Many losses, but many gains.
Back to work, gain of balance, new friends, new life really!

I like where I am, but more importantly like where I am headed. I figured out the world of change and the way to deal with it is acceptance.
My number of problems is no different from yours. We all have 83 problems, every day.

I stopped trying to pair that number down a long time ago. I need to respect the 83, and move forward.
The snow melted after a long winter.
The world of work greeted me after a 15 month medical recovery.
New wonderful and amazing friends came into my life.

And sound returned to my life after a long hiatus.

So as easy as it is be reflective as I celebrate my one year in new sound, I am more apt to acknowledge and accept the changes that happened.
I have a new way of hearing.
I have a new and very different life.
I have new and wonderful people in my life.

I still have 83 problems.

They are just different then they were 365 days ago.

Warmest,

David

Sunday, April 19, 2009

The Roar In My Head.

The buzz and hum that dogs my inner auditory nerves, is at times unnerving. Rumble and roar from tinnitus is so much a part of my life, that at times acceptance is the only way to deal with it.
It drowns out conversation at times, and that is not what I need.
I need some quiet up there to hear the conversation that I so miss and crave.

I had a wonderful Sunday, except for the noise that crept up all day. Louder and louder it progressed until all I could hear was the automotive assembly plant that lives in my head.

The day started great: A run in the early morning was as splendid as it gets. Not the run itself, as I hate the act but the love the results; the endorphins and the high that I get around 10 minutes after completion.

I went to a great BBQ that my friend had for her daughter and family. It was special to be invited and meet any and all of her family and friends.
As the day wore on, the gears and motors of tinnitus increased until it became an embarrassment of:
"sorry"
"pardon"
"again"
"did you say...?

The guests were patient and kind and understanding as I expected, but man does it make for a difficult time trying to fit in to the conversation. I miss so much as I struggle with the comprehension. I take guesses as to the subject like always, but today I was off the mark all day.

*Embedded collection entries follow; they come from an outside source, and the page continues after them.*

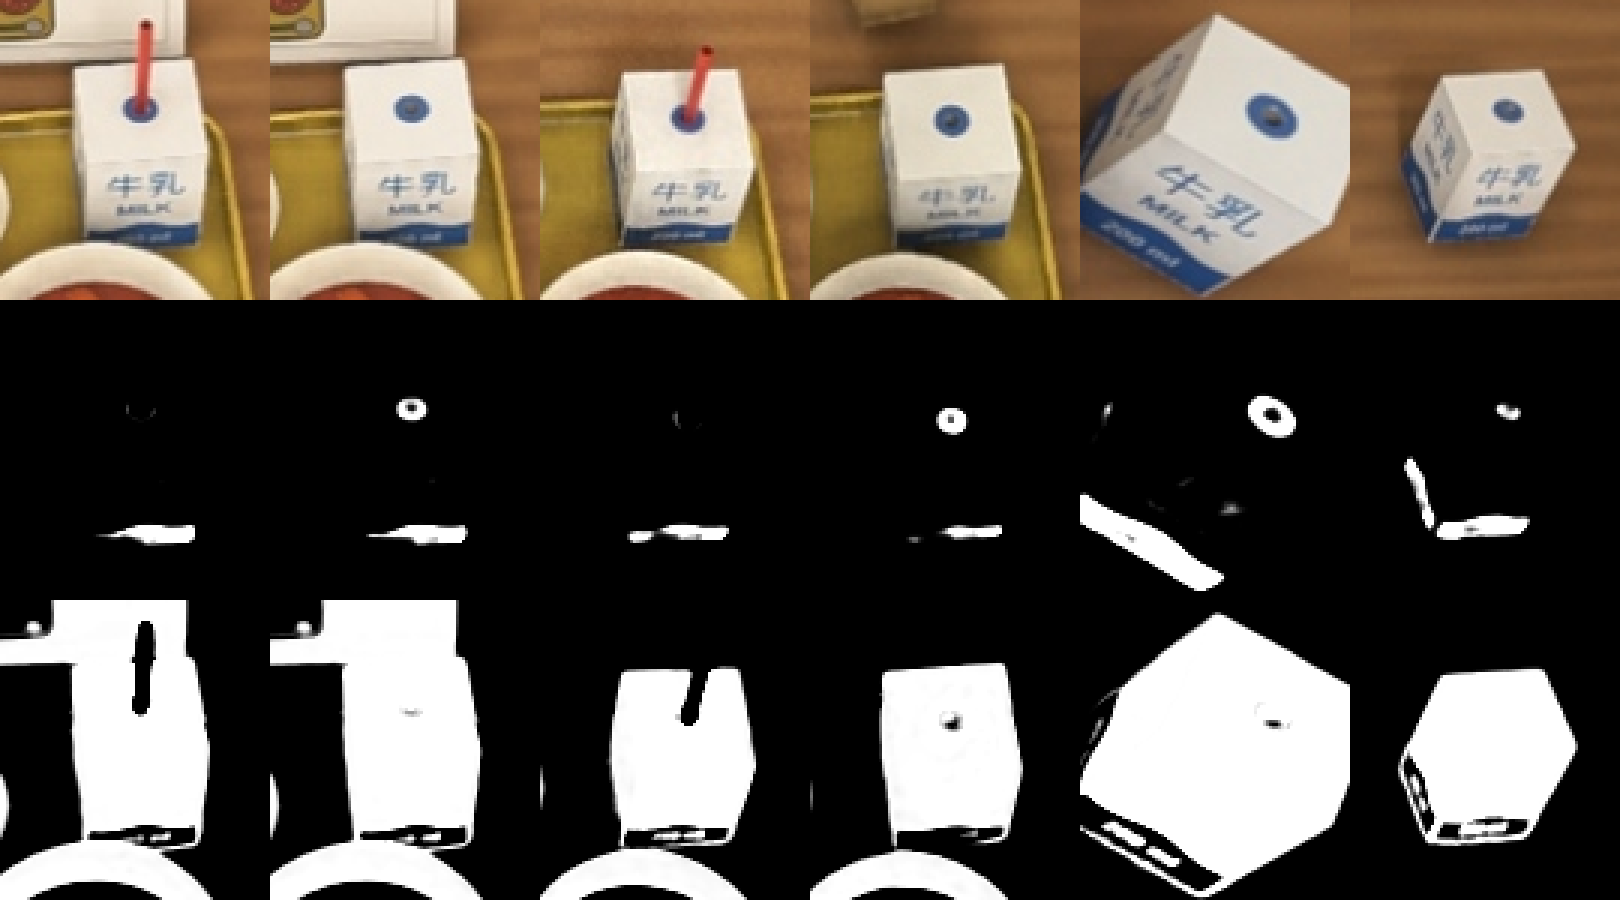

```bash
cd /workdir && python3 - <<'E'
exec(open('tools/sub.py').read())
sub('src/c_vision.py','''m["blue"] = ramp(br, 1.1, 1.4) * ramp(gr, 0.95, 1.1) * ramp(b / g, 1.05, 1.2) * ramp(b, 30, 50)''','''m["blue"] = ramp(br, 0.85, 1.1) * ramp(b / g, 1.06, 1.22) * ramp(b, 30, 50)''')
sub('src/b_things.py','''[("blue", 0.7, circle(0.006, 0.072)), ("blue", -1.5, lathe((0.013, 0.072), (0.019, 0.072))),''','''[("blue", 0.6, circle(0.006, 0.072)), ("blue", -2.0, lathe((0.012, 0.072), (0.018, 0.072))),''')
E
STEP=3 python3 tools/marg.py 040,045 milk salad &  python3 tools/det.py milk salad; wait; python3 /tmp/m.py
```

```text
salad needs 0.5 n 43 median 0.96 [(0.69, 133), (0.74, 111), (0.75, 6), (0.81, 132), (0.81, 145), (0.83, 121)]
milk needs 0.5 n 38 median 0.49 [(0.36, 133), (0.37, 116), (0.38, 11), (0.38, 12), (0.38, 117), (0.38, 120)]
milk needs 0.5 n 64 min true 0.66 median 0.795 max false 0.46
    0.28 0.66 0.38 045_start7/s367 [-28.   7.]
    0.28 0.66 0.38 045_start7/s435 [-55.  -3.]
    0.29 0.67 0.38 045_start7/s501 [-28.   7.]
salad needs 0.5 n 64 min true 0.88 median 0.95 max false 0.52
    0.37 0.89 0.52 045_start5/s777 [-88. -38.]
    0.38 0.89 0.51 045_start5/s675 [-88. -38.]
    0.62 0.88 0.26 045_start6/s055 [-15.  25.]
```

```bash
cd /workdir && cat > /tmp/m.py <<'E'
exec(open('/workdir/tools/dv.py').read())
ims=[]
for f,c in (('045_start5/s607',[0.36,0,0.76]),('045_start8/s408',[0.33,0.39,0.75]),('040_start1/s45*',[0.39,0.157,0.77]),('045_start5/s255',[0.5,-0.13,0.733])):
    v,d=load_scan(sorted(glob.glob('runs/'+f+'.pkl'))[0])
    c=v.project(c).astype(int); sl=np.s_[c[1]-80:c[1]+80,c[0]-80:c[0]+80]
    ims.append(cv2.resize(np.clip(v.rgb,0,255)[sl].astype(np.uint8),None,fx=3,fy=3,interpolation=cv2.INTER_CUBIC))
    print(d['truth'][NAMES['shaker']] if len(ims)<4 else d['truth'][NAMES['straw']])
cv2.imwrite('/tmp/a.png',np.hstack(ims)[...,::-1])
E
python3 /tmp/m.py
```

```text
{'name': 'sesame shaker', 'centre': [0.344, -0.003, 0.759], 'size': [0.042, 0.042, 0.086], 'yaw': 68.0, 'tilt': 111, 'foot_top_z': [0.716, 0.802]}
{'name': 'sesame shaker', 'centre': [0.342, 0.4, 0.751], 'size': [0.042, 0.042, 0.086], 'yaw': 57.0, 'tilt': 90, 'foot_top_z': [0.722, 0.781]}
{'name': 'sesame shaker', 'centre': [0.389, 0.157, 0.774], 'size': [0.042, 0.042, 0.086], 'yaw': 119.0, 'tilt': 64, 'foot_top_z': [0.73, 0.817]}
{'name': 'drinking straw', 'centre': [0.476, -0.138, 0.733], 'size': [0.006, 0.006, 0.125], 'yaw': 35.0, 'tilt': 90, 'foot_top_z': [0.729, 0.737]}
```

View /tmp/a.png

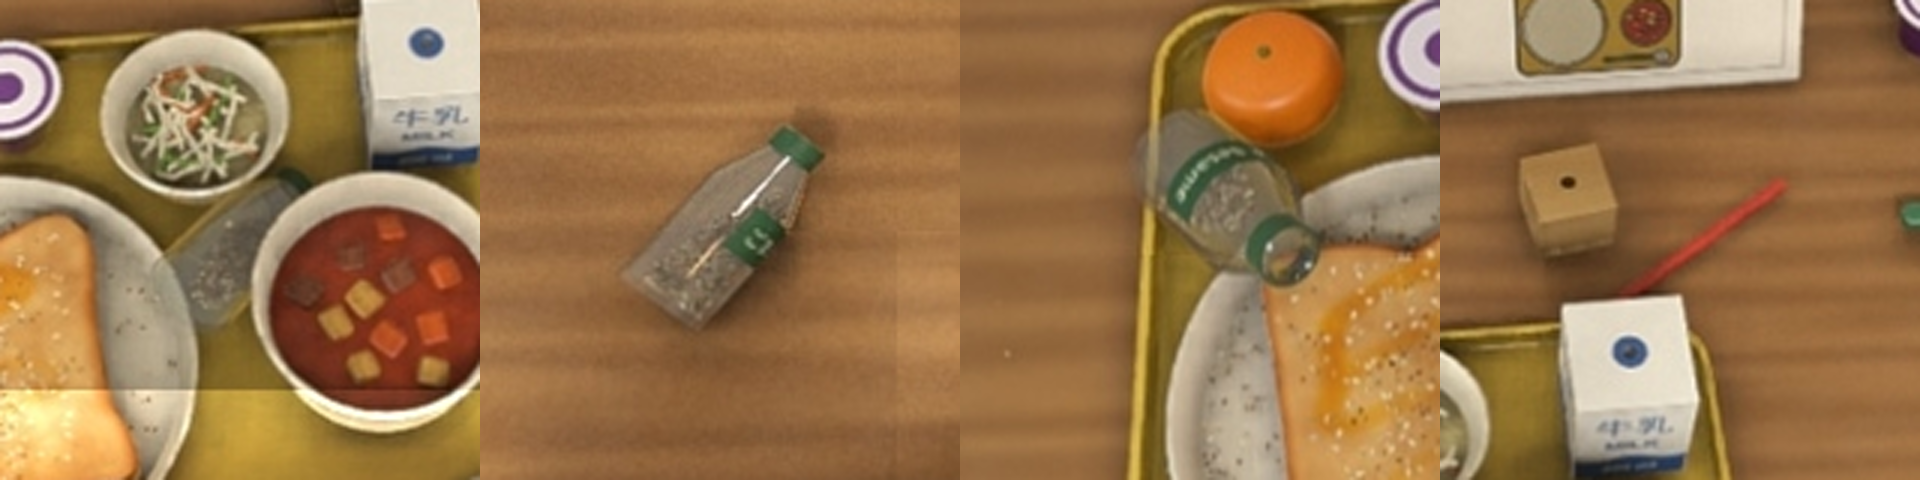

One discussion about American Idol was the only one I guessed right at, but sadly could offer no insight into the show, as music and TV are so foreign to me in my cochlear challenged world. So the lovely day and wonderful people that were part of my afternoon got my attention visually,
I read lips, watched eyes, studied faces, just as I did in my deaf days.

I took breaks and retreated into the quiet kitchen to see if I could simmer the sound down, but it just amplified when I concentrated on quiet conversation.
It is a nuisance indeed.

I'm not going to give it any energy. I am home enjoying the memory of a lovely Sunday in my new world.
My new chapter.
My new friend.
And the joy that all that brings me.

Warmest,

David


Tuesday, April 14, 2009

There Are No Accidents In The Universe

There are no accidents in the universe, in my beliefs of life and in my experience.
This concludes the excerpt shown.